The academic year of 2016/17 is a truly special one for Munich Business School: MBS celebrates its 25th anniversary. To mark the jubilee, we would like to present you 25 people from the “MBS cosmos” and their stories from 25 years of Munich Business School – in our blog series “25 Years – 25 Profiles”.
An Unexpected Family Entrepreneur
Annalena Eigner is a 2016 MBA General Management graduate of Munich Business School and a successful family entrepreneur.
“I never expected to ever work in my father‘s company,” Annalena Eigner, Head of Sales at Bayern-Fass GmbH – her father‘s company – laughs. “Not because I didn‘t want my father to also be my boss, but because I never thought I‘d be working in such a technical industry. Without trying to use the clichés: It‘s not a typical career objective for a young woman to work in a company that produces and recycles industrial packagings.”
Today, Annalena cannot imagine doing anything other than working in “her” family business. The company was founded by her great-great-grandfather in 1870, at the time using the name “Fass-Handlung Johann Eigner”. Today, Bayern-Fass is a leading provider of reconditioning services, i.e. recycling of industrial packagings, in Europe, with four subsidiaries in Southern Germany.
“The company has always been owned by the family, and has always been managed by a family member. My father in particular has developed Bayern-Fass into a large enterprise over the last decades. My brother, sister and I are now the fifth generation of our family who work in the company,” Annalena summarizes the history of Bayern-Fass.
Faraway Countries or Family Business?
For a long time, it didn‘t seem like she would once be involved in developing the family firm: “I was more interested in languages and far-off countries even while at school. Spain and Latin America in particular were very fascinating to me. After obtaining my university-entrance diploma, I wanted to go on an extended travel through Latin America. In the end, I spent a year in Mexico. It was a great time in a fascinating country,” Annalena, who speaks four foreign languages, remembers. “Back in Germany, I wanted to study tourism or something related to languages. Finally, I chose a Bachelor‘s degree in Latin-American Studies.”

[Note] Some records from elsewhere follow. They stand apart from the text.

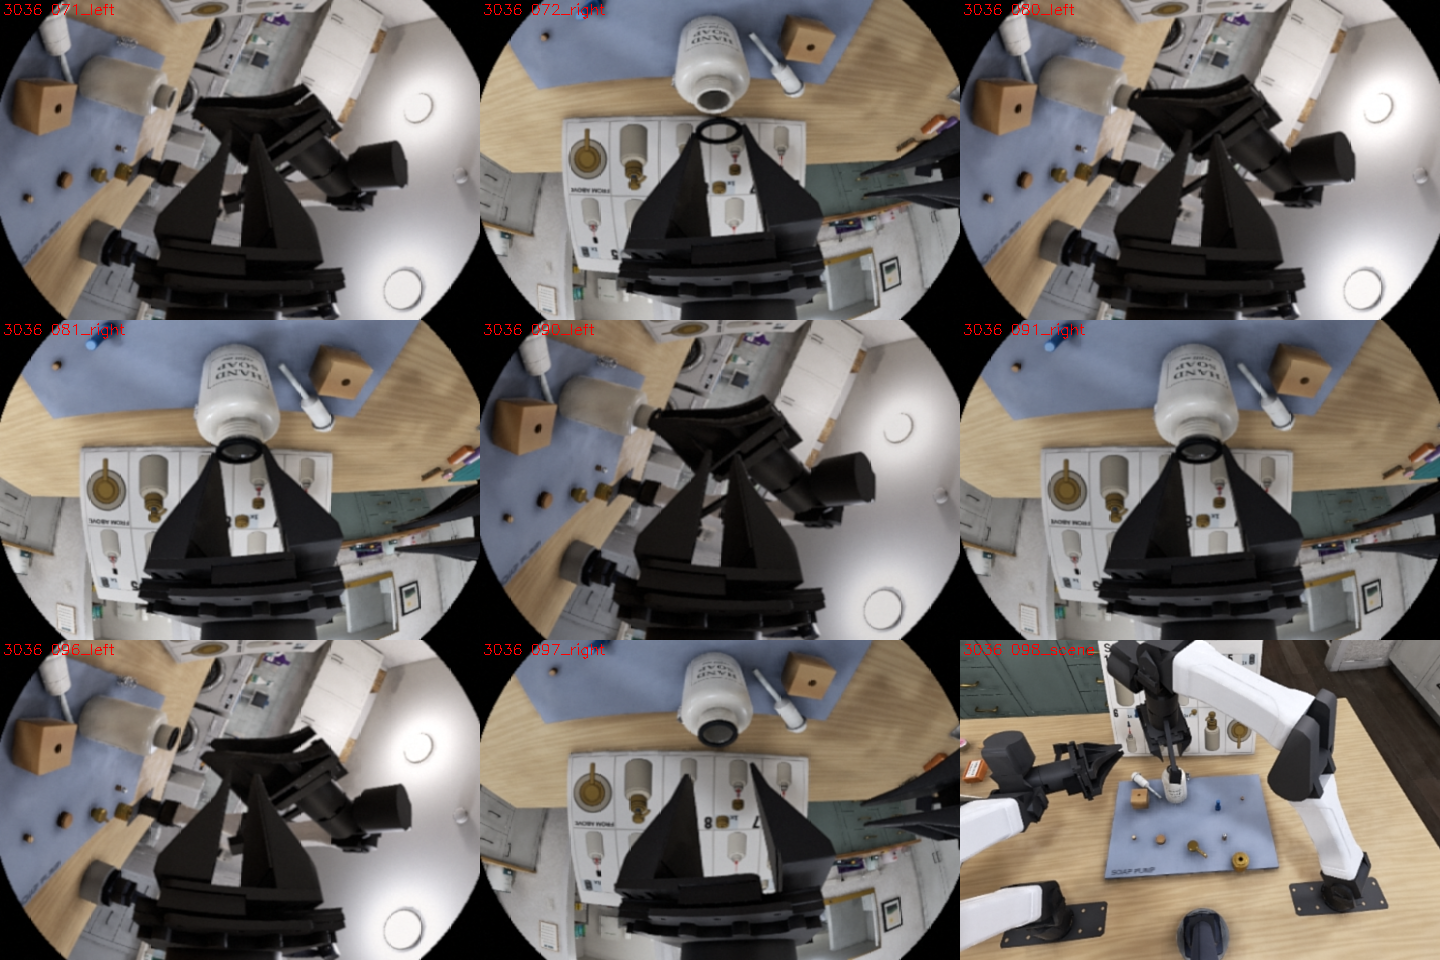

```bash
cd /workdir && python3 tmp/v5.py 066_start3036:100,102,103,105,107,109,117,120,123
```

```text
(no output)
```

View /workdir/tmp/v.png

After spending a semester in Rio de Janeiro and completing her degree, she had to decide what to do next. “I wanted to start a career, but I didn‘t know what I wanted to do precisely. My father suggested that I should take my time to think about where to take my career, and to do a trainee program in our family‘s company in the meantime. I thought that was a good idea. Not long after that, I was sitting in the sales department of Bayern-Fass.”
The “unexpected” happened then. “The work was great fun,” Annalena describes her initial work experiences at her father‘s company. “When a position in the same department became vacant a short time later, I didn‘t have to think twice about it. I told my father that I wanted a fixed position in the company. I guess, he was a bit surprised, but of course very happy.”
A New Passion
“I quickly developed a great passion for our family business: For the first time, I had really deep insights into the company and its history. I became aware of what my father, my grandfather and the generations before them had achieved – and that I wanted to contribute to continuing this legacy,” Annalena describes her “rebirth” as a family entrepreneur. “I now faced the challenge of living up to this responsibility without having ever properly prepared myself for it. I didn‘t have the business management knowledge and had only dealt with subjects such as personnel management marginally and by ‘learning by doing’ before.”

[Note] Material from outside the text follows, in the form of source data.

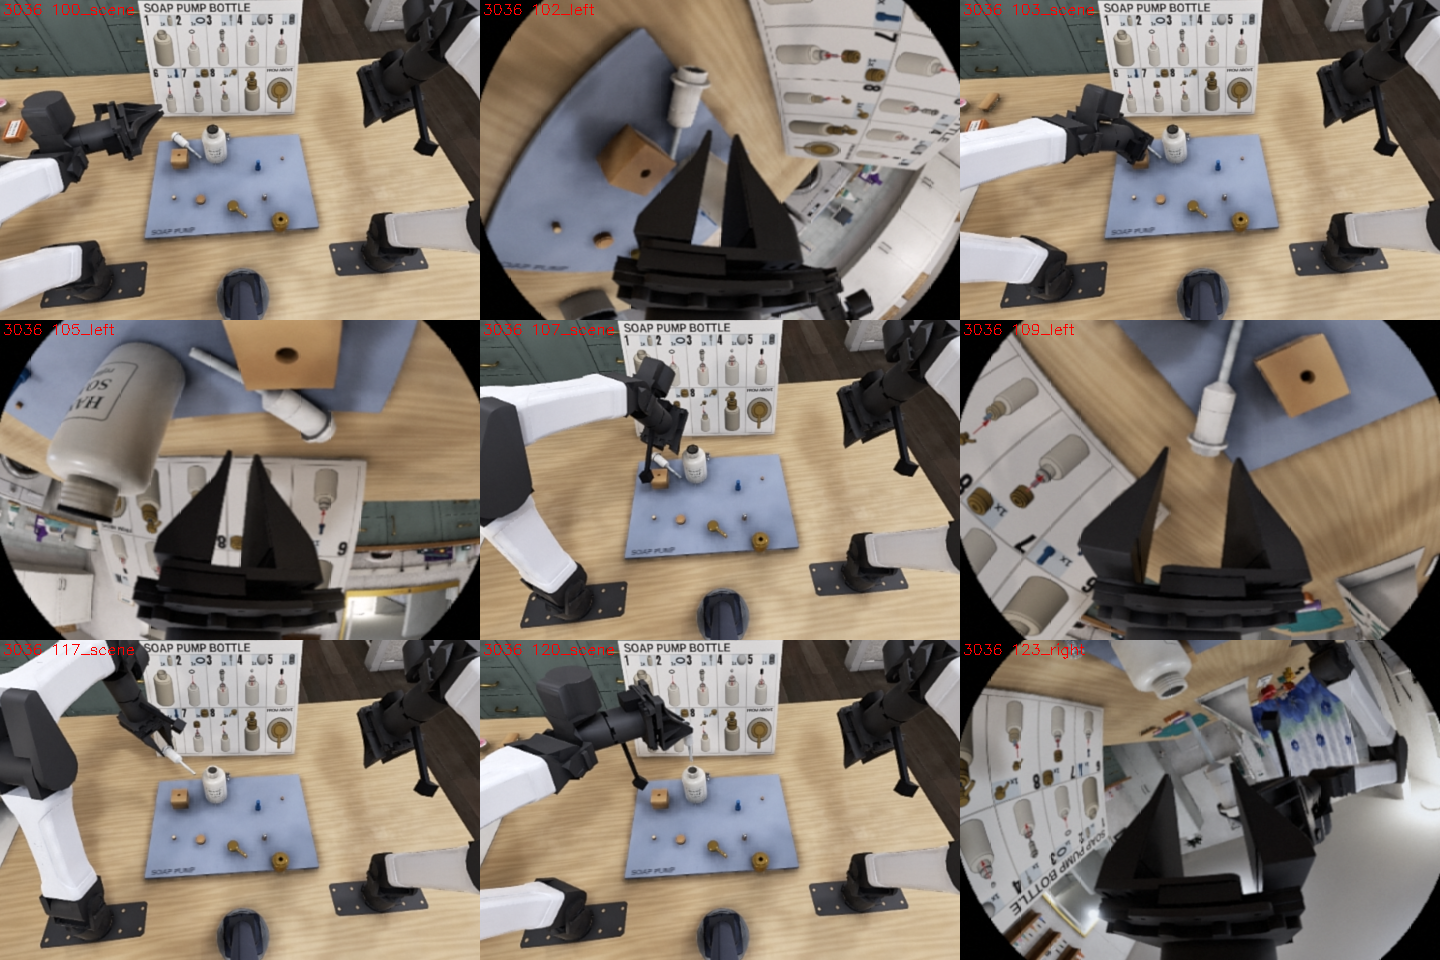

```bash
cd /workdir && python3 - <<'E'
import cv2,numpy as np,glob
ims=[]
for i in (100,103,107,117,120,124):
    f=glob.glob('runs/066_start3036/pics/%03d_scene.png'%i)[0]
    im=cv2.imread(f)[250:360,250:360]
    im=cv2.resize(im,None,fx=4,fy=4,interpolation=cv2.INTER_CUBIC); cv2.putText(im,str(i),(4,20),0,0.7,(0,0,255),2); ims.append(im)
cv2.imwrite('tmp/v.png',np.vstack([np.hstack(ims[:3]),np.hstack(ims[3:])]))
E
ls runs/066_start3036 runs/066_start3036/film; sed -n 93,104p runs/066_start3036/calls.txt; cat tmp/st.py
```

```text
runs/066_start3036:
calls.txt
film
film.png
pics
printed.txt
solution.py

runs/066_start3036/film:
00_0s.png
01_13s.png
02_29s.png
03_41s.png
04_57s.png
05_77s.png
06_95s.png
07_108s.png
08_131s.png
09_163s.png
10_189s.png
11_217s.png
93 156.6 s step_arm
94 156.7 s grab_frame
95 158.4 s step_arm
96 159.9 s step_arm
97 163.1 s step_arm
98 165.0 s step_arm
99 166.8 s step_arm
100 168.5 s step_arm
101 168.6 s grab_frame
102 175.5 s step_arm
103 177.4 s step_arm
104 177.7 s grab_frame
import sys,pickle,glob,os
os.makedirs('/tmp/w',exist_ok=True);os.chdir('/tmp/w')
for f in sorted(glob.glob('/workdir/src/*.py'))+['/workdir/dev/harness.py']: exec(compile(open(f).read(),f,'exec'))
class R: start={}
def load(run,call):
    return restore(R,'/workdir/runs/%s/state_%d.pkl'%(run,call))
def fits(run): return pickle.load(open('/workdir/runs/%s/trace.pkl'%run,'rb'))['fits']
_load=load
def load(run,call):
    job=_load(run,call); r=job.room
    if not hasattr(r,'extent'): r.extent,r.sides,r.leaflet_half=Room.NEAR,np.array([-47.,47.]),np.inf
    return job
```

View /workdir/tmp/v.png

So should she take a career break and do a Master‘s degree? That wasn‘t an option for Annalena. She enjoyed her daily work in the family business too much. Extra-occupational studies? She felt too young for that. Nevertheless, she dared take this step and started the part-time MBA at Munich Business School.
“As expected, I was one of the youngest in my class. For the most part, my fellow students came with some more professional experience than I. Some of them had also worked abroad before. I was able to profit a lot from that,” Annalena tells about her time at MBS. “The decision to do the MBA was one of the most important ones of my life: Not only due to the exchange of experience with my fellow students and the knowledge I was taught there; my studies also greatly influenced my personal development. I gained the self-confidence and self-
esteem to take responsibility within our family business.”
New Career Objective: Family Entrepreneur
After her MBA degree, Annalena became the Head of Sales at Bayern-Fass. She has matured into a full-blooded family entrepreneur: “Today, I consider it the most important objective of my career to continue the legacy of our entrepreneurial family and to hand over the company to the next generation one day.”
What about Spain, Mexico, Latin America? “At my graduation ceremony at MBS, Prof. Dr. Bergfeld, the Academic Director of our study program, approached me. He and his corporate consultancy organize advanced training programs for family entrepreneurs in South America. He asked me: ‘You‘re a family entrepreneur and you speak Spanish? Would you like to give a lecture at an event in Ecuador?’ I gladly agreed and was able to establish contacts that way. Today, MBA students from South America who spend their International Week at MBS often visit our company headquarters to get an idea of a typical German family business,” says Annalena.
“Even though I didn‘t end up in Latin or South America, South America does visit me, at least,” she says with a wink. “My boyfriend, who also works in our family‘s company by now, is a Mexican, too. So Latin America still does play an important role in my life.”